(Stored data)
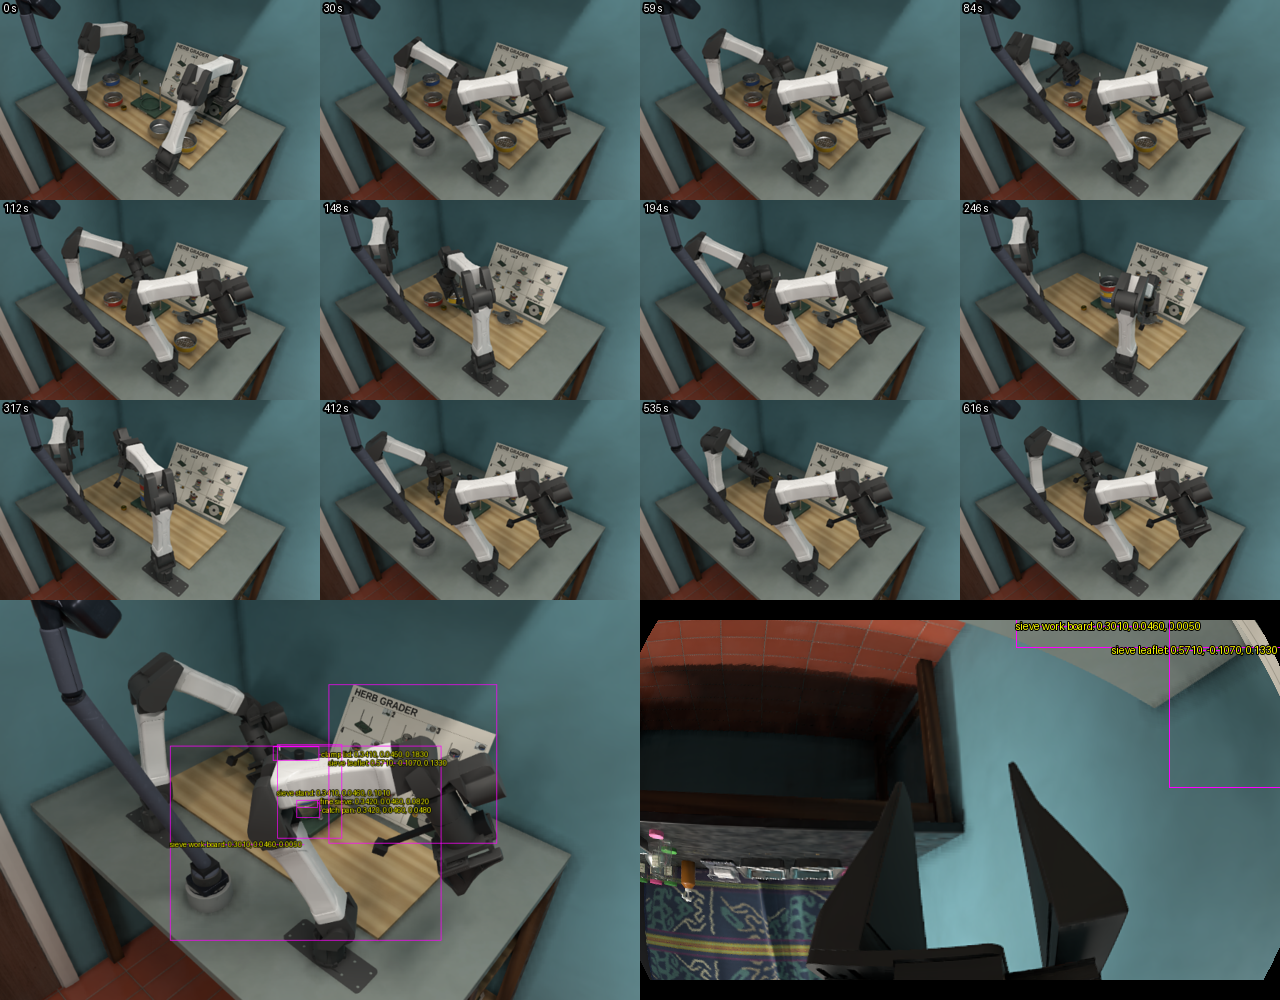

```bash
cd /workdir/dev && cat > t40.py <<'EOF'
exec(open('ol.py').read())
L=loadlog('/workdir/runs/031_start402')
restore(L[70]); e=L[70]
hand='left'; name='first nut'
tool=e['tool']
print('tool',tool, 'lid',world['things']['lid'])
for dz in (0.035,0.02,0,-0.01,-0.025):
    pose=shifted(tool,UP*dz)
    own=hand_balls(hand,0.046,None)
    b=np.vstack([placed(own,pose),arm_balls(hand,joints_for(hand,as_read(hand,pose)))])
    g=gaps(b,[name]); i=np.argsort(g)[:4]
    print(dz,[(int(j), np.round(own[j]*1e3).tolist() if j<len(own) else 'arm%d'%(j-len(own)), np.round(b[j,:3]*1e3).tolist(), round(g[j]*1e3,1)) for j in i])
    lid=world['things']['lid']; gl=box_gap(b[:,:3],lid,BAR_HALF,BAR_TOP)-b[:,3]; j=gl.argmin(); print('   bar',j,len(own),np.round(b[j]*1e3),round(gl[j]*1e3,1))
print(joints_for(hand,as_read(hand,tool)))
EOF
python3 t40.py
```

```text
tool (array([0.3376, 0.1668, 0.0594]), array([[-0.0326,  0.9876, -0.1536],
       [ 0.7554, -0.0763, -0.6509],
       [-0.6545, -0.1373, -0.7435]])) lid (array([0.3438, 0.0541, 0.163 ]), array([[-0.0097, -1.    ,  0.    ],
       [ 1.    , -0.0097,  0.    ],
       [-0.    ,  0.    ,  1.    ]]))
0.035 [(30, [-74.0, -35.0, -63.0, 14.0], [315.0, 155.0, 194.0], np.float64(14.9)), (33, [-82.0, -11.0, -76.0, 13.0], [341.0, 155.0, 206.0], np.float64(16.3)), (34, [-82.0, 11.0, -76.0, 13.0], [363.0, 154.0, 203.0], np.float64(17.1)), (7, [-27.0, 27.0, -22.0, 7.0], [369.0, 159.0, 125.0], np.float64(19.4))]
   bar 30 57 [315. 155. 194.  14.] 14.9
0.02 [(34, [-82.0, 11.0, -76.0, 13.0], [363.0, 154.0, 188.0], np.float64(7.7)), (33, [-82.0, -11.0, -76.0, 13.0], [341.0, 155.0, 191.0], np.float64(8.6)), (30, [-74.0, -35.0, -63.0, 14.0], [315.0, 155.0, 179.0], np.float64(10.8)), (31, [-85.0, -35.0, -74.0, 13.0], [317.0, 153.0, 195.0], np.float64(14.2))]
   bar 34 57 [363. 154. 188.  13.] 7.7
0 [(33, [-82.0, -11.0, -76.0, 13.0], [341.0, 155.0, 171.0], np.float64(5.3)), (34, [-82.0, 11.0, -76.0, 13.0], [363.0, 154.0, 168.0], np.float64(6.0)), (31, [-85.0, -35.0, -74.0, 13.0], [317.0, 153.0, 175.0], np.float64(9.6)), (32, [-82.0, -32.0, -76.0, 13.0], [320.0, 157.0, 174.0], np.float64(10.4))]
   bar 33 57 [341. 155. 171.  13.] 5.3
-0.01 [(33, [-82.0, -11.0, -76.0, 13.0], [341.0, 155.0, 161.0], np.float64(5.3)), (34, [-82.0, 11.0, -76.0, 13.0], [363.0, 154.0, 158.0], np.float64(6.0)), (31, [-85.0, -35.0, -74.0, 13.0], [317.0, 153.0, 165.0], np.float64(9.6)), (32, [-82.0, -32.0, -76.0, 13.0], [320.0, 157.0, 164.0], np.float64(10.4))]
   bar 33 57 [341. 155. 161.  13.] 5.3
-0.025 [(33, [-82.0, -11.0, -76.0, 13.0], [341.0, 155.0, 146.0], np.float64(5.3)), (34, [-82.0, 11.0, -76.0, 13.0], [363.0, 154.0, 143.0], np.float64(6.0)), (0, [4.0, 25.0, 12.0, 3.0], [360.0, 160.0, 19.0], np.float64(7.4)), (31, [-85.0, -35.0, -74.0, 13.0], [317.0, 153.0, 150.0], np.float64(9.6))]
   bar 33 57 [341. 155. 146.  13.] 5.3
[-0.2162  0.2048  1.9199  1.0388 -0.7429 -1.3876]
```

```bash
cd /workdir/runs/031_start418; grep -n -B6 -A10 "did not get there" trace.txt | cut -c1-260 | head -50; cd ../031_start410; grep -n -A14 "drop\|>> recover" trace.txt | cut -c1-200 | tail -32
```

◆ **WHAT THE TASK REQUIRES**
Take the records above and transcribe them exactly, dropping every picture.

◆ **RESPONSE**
```bash
cd /workdir/dev && cat > t40.py <<'EOF'
exec(open('ol.py').read())
L=loadlog('/workdir/runs/031_start402')
restore(L[70]); e=L[70]
hand='left'; name='first nut'
tool=e['tool']
print('tool',tool, 'lid',world['things']['lid'])
for dz in (0.035,0.02,0,-0.01,-0.025):
    pose=shifted(tool,UP*dz)
    own=hand_balls(hand,0.046,None)
    b=np.vstack([placed(own,pose),arm_balls(hand,joints_for(hand,as_read(hand,pose)))])
    g=gaps(b,[name]); i=np.argsort(g)[:4]
    print(dz,[(int(j), np.round(own[j]*1e3).tolist() if j<len(own) else 'arm%d'%(j-len(own)), np.round(b[j,:3]*1e3).tolist(), round(g[j]*1e3,1)) for j in i])
    lid=world['things']['lid']; gl=box_gap(b[:,:3],lid,BAR_HALF,BAR_TOP)-b[:,3]; j=gl.argmin(); print('   bar',j,len(own),np.round(b[j]*1e3),round(gl[j]*1e3,1))
print(joints_for(hand,as_read(hand,tool)))
EOF
python3 t40.py
```

```text
tool (array([0.3376, 0.1668, 0.0594]), array([[-0.0326,  0.9876, -0.1536],
       [ 0.7554, -0.0763, -0.6509],
       [-0.6545, -0.1373, -0.7435]])) lid (array([0.3438, 0.0541, 0.163 ]), array([[-0.0097, -1.    ,  0.    ],
       [ 1.    , -0.0097,  0.    ],
       [-0.    ,  0.    ,  1.    ]]))
0.035 [(30, [-74.0, -35.0, -63.0, 14.0], [315.0, 155.0, 194.0], np.float64(14.9)), (33, [-82.0, -11.0, -76.0, 13.0], [341.0, 155.0, 206.0], np.float64(16.3)), (34, [-82.0, 11.0, -76.0, 13.0], [363.0, 154.0, 203.0], np.float64(17.1)), (7, [-27.0, 27.0, -22.0, 7.0], [369.0, 159.0, 125.0], np.float64(19.4))]
   bar 30 57 [315. 155. 194.  14.] 14.9
0.02 [(34, [-82.0, 11.0, -76.0, 13.0], [363.0, 154.0, 188.0], np.float64(7.7)), (33, [-82.0, -11.0, -76.0, 13.0], [341.0, 155.0, 191.0], np.float64(8.6)), (30, [-74.0, -35.0, -63.0, 14.0], [315.0, 155.0, 179.0], np.float64(10.8)), (31, [-85.0, -35.0, -74.0, 13.0], [317.0, 153.0, 195.0], np.float64(14.2))]
   bar 34 57 [363. 154. 188.  13.] 7.7
0 [(33, [-82.0, -11.0, -76.0, 13.0], [341.0, 155.0, 171.0], np.float64(5.3)), (34, [-82.0, 11.0, -76.0, 13.0], [363.0, 154.0, 168.0], np.float64(6.0)), (31, [-85.0, -35.0, -74.0, 13.0], [317.0, 153.0, 175.0], np.float64(9.6)), (32, [-82.0, -32.0, -76.0, 13.0], [320.0, 157.0, 174.0], np.float64(10.4))]
   bar 33 57 [341. 155. 171.  13.] 5.3
-0.01 [(33, [-82.0, -11.0, -76.0, 13.0], [341.0, 155.0, 161.0], np.float64(5.3)), (34, [-82.0, 11.0, -76.0, 13.0], [363.0, 154.0, 158.0], np.float64(6.0)), (31, [-85.0, -35.0, -74.0, 13.0], [317.0, 153.0, 165.0], np.float64(9.6)), (32, [-82.0, -32.0, -76.0, 13.0], [320.0, 157.0, 164.0], np.float64(10.4))]
   bar 33 57 [341. 155. 161.  13.] 5.3
-0.025 [(33, [-82.0, -11.0, -76.0, 13.0], [341.0, 155.0, 146.0], np.float64(5.3)), (34, [-82.0, 11.0, -76.0, 13.0], [363.0, 154.0, 143.0], np.float64(6.0)), (0, [4.0, 25.0, 12.0, 3.0], [360.0, 160.0, 19.0], np.float64(7.4)), (31, [-85.0, -35.0, -74.0, 13.0], [317.0, 153.0, 150.0], np.float64(9.6))]
   bar 33 57 [341. 155. 146.  13.] 5.3
[-0.2162  0.2048  1.9199  1.0388 -0.7429 -1.3876]
```

```bash
cd /workdir/runs/031_start418; grep -n -B6 -A10 "did not get there" trace.txt | cut -c1-260 | head -50; cd ../031_start410; grep -n -A14 "drop\|>> recover" trace.txt | cut -c1-200 | tail -32
```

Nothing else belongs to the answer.